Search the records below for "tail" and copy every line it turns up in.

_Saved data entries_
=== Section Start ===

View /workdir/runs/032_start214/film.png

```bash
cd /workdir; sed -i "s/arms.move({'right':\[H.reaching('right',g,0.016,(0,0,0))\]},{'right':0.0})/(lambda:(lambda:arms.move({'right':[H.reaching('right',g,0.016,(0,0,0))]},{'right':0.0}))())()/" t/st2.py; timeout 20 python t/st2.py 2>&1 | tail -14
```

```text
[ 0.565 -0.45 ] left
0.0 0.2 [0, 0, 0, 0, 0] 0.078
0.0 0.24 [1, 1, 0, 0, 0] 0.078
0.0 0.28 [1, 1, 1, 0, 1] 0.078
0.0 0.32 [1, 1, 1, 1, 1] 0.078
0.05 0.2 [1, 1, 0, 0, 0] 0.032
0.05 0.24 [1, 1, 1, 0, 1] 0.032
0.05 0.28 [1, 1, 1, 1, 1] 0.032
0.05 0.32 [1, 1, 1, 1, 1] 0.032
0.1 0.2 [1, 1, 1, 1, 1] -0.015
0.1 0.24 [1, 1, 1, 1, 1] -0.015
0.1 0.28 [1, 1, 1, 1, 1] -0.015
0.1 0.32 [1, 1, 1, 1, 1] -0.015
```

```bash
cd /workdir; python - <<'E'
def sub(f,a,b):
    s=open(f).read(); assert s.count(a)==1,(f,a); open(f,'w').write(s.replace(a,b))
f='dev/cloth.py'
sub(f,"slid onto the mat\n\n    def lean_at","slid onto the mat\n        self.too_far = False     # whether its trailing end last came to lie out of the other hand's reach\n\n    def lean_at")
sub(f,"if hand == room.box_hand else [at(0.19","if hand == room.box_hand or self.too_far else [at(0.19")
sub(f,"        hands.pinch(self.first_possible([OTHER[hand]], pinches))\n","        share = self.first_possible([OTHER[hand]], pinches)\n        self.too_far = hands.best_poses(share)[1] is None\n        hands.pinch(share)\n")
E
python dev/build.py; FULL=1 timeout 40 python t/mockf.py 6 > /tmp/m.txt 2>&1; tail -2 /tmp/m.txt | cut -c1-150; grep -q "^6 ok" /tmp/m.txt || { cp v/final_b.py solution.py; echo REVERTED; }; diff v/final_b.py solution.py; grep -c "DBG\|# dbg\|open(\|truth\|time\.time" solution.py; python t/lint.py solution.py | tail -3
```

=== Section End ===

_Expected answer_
cd /workdir; sed -i "s/arms.move({'right':\[H.reaching('right',g,0.016,(0,0,0))\]},{'right':0.0})/(lambda:(lambda:arms.move({'right':[H.reaching('right',g,0.016,(0,0,0))]},{'right':0.0}))())()/" t/st2.py; timeout 20 python t/st2.py 2>&1 | tail -14
python dev/build.py; FULL=1 timeout 40 python t/mockf.py 6 > /tmp/m.txt 2>&1; tail -2 /tmp/m.txt | cut -c1-150; grep -q "^6 ok" /tmp/m.txt || { cp v/final_b.py solution.py; echo REVERTED; }; diff v/final_b.py solution.py; grep -c "DBG\|# dbg\|open(\|truth\|time\.time" solution.py; python t/lint.py solution.py | tail -3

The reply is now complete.